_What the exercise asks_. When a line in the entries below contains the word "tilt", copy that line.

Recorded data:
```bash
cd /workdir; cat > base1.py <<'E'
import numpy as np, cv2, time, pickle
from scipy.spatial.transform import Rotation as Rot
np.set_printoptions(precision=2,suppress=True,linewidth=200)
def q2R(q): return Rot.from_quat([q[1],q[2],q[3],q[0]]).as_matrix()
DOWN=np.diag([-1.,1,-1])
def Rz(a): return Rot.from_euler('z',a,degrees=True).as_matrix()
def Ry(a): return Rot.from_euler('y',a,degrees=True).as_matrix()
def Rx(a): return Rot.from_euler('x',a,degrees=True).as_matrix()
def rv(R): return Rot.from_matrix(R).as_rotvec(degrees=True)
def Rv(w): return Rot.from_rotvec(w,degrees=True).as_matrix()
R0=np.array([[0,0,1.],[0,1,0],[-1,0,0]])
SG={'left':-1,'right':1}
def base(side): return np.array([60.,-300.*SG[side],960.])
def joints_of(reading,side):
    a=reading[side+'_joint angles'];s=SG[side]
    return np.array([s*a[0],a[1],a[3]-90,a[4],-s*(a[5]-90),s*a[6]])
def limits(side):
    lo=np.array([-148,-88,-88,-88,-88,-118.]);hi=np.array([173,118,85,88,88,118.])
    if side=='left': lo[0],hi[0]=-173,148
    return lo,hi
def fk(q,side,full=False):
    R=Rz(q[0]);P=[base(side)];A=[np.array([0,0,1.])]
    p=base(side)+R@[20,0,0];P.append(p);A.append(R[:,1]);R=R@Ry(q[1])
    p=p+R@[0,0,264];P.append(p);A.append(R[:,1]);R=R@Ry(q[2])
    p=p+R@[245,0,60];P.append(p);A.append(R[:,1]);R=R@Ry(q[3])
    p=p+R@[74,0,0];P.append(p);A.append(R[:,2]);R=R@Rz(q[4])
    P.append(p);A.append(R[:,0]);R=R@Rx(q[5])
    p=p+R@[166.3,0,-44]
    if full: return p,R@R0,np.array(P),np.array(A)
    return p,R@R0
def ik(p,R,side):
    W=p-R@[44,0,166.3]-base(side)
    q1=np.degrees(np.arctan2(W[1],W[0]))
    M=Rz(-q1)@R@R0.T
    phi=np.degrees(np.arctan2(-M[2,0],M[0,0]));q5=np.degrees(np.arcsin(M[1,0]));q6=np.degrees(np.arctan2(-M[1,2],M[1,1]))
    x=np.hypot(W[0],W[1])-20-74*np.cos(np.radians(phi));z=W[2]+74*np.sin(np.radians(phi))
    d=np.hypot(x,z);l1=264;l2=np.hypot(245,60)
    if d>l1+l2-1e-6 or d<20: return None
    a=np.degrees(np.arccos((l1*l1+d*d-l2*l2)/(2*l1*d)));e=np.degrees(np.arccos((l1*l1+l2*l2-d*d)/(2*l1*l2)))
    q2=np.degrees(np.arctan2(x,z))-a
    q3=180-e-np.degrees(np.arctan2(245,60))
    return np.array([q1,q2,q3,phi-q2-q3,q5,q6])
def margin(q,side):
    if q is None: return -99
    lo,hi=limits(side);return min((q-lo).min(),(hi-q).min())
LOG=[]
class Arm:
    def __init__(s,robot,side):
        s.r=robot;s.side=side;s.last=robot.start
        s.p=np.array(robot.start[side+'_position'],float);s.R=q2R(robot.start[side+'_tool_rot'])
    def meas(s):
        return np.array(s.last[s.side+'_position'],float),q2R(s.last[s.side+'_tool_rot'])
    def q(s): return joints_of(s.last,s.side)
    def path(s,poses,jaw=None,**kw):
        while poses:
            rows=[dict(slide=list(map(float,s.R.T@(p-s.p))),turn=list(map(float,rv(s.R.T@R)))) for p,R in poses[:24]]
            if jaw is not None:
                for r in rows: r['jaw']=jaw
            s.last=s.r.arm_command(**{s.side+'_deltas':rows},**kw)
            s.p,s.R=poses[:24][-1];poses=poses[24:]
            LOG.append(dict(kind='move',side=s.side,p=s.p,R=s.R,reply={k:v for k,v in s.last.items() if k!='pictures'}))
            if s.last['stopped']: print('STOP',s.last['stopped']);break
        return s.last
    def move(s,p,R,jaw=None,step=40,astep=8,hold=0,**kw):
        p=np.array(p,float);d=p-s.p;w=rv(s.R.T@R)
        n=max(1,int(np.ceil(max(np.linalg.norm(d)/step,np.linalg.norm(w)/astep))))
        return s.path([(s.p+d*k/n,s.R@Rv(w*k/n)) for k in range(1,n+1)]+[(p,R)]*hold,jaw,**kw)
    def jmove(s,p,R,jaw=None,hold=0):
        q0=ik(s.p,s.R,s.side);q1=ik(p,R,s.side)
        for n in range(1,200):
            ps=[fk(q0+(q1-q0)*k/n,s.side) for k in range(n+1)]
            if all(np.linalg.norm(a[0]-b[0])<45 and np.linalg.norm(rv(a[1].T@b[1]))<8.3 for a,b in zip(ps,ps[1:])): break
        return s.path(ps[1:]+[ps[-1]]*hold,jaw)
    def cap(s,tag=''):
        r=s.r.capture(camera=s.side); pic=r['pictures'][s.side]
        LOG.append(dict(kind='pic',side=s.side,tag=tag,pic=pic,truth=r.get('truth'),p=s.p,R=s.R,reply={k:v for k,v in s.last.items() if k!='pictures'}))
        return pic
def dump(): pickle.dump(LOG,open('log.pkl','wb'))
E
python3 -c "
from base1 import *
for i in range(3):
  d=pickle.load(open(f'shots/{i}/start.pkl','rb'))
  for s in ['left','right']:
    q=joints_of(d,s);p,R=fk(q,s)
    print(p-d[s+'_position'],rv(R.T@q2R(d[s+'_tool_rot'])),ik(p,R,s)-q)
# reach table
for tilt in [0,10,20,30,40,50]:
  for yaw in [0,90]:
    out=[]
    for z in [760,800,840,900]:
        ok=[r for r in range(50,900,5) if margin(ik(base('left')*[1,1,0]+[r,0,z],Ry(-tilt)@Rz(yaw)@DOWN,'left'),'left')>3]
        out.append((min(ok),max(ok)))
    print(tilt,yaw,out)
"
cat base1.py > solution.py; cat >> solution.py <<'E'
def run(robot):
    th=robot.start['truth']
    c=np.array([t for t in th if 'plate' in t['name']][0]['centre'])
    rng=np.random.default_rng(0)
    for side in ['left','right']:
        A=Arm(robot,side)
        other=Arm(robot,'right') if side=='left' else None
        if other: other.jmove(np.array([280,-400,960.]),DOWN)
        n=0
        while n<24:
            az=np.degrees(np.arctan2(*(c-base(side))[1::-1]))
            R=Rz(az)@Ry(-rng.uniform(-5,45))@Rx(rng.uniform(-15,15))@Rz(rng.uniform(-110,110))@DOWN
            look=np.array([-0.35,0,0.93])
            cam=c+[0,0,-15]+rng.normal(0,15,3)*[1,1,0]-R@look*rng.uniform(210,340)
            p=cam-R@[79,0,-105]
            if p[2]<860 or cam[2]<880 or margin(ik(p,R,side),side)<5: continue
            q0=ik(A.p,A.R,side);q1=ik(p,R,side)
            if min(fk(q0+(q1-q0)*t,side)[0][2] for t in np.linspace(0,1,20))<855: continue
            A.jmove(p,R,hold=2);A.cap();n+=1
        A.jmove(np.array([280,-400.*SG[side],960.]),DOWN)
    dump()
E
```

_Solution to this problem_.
for tilt in [0,10,20,30,40,50]:
        ok=[r for r in range(50,900,5) if margin(ik(base('left')*[1,1,0]+[r,0,z],Ry(-tilt)@Rz(yaw)@DOWN,'left'),'left')>3]
    print(tilt,yaw,out)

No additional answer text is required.